Let Kubernetes handle the transaction
Kubernetes uses its own built-in tools to manage previous communications with a single pod. This shows that in general, it is sufficient to rely on Kubernetes's internal control of pods, and you don't have to worry about the creation, deletion, or replication of pods. However, sometimes at least some of the internal elements in applications that require Kubernetes management are visible to the underlying network. When this happens, the scenario must consider what to do with the lack of a permanent IP address.
Pods and node (Nodes)
In many ways, Kubernetes can be thought of as a pod management system, just like a container management system. Most of the infrastructure handles containers at the pod level, not at the container level. From the perspective of Kubernetes internal management, the organization level above pod is equivalent to a node, is a virtual machine, contains management and communication resources, and is the environment in which pod is deployed.

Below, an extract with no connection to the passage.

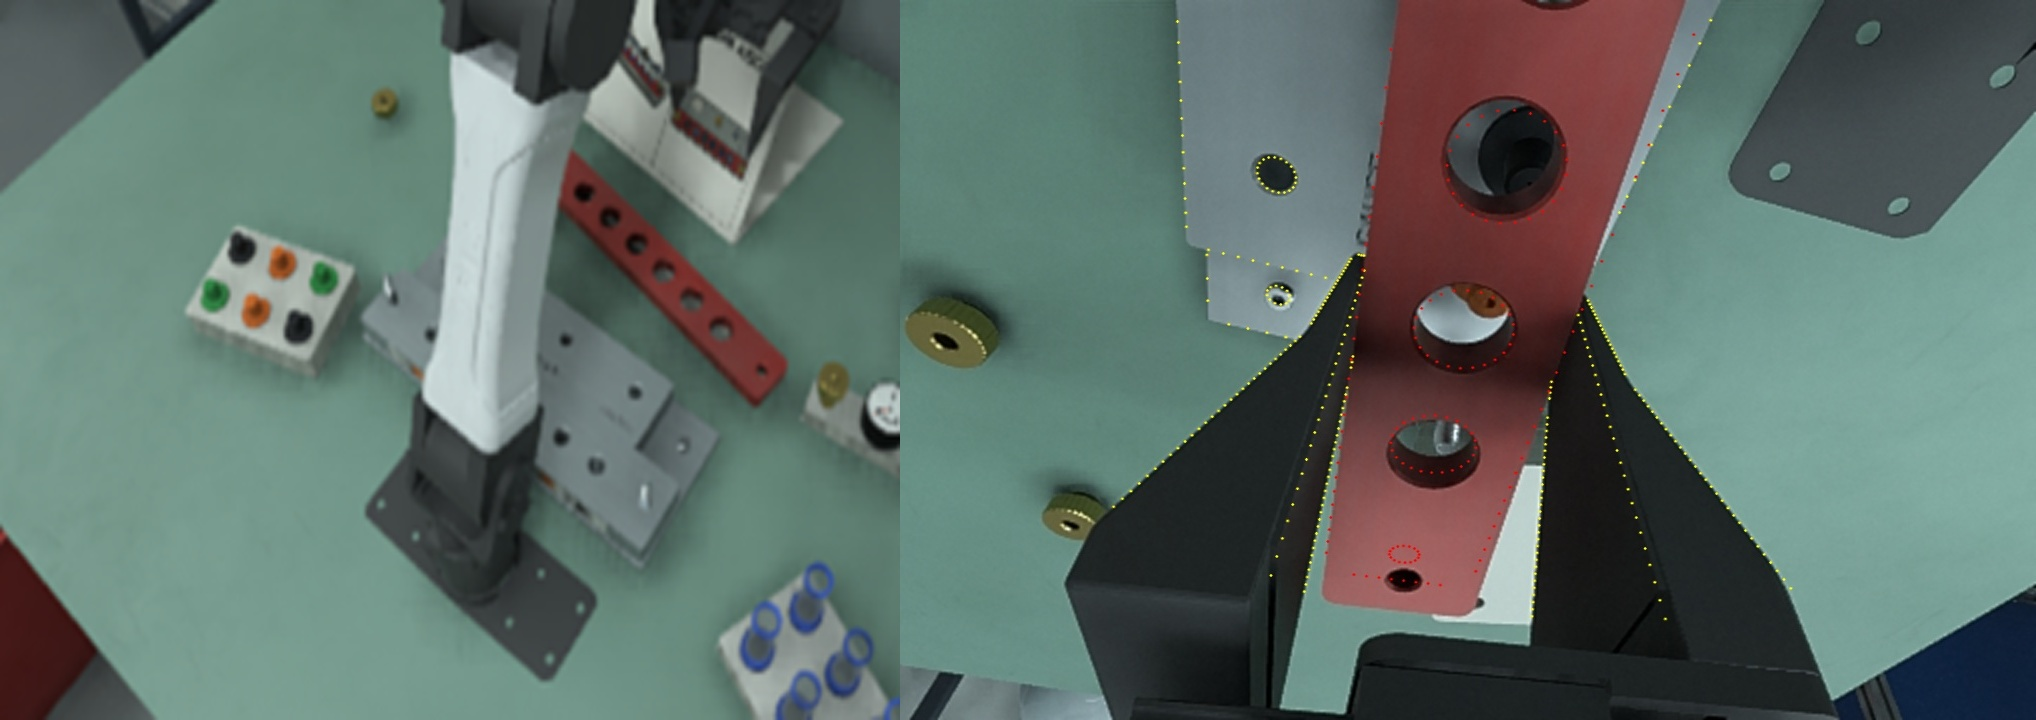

Nodes themselves can also be created, destroyed, and replaced / redeployed internally. Whether at the node level or the pod level, their creation, destruction, redeployment, use, and extension are handled by internal processes called controllers (Controller).
Act as the "service" of the dispatcher
Service is the way Kubernetes handles containers and pods at the administrative level. However, as we mentioned above, it also abstracts functionally related or identical pods into services, and Kubernetes is at the service level when other elements in external clients and applications interact with pod. The service has a relatively stable IP address (used internally by Kubernetes). When a program needs to use functionality from a service, it makes a request to the service rather than to a single pod. The service then acts as a dispatcher and assigns a pod to process the request.
Scheduling and load distribution
When you look at this, you may wonder, will load balancing be carried out at the scheduling level? It is true. Kubernetes's service is a bit like a huge pool of devices, sending machines with the same function into a designated area as needed. As part of the scheduling process, it needs to fully consider management availability to avoid resource bottlenecks.
Let kube-proxy perform load balancing
The most basic type of load balancing in Kubernetes is actually load distribution (load distribution), which is easy to implement at the scheduling level. Kubernetes uses two methods of load distribution, both of which are performed through the kube-proxy function, which is responsible for managing the virtual IPs used by the service. The default mode for Kube-proxy is iptables, which supports fairly complex rule-based IP management. In iptables mode, the local method of load distribution is random selection-an incoming request is used to randomly select the pod in a service. The kube-proxy mode of previous versions (and the original default mode) is userspace, which uses circular load distribution, allocates the next available pod on the IP list, and then replaces (or replaces) the list.
Real load balancing: Ingress
We mentioned two methods of load balancing earlier, however, these are not really load balancing. In order to achieve real load balancing, the most popular, flexible and applied method in many fields is Ingress, which operates through a controller in a special Kubernetes pod. The controller includes an Ingress resource-- a set of rules that manage traffic and a daemon to which these rules are applied. The controller has its own built-in load balancing features and has some quite complex functions. You can also make Ingress resources include more complex load balancing rules to meet the load balancing functions and requirements of specific systems or vendors.
Use load balancer as a substitute
In addition to Ingress, you can also replace it with a load balancer type of service. The service uses an external load balancer based on cloud services. Load balancers can only be used with specific cloud service providers such as AWS, Azure, OpenStack, CloudStack, and Google Compute Engine, and the functionality of the balancer depends on the provider. In addition, other load balancing methods can be obtained from service providers and third parties.
Generally speaking, Ingress is recommended.
Currently, Ingress is the preferred load balancing method. Because it is executed inside the Kubernetes as a pod-based controller, access to Kubernetes functions is relatively unrestricted (unlike external load balancers, some of them may not be accessible at the pod level). The configurable rules contained in Ingress resources support very detailed and highly refined load balancing and can be customized according to the functional requirements and operating conditions of the application.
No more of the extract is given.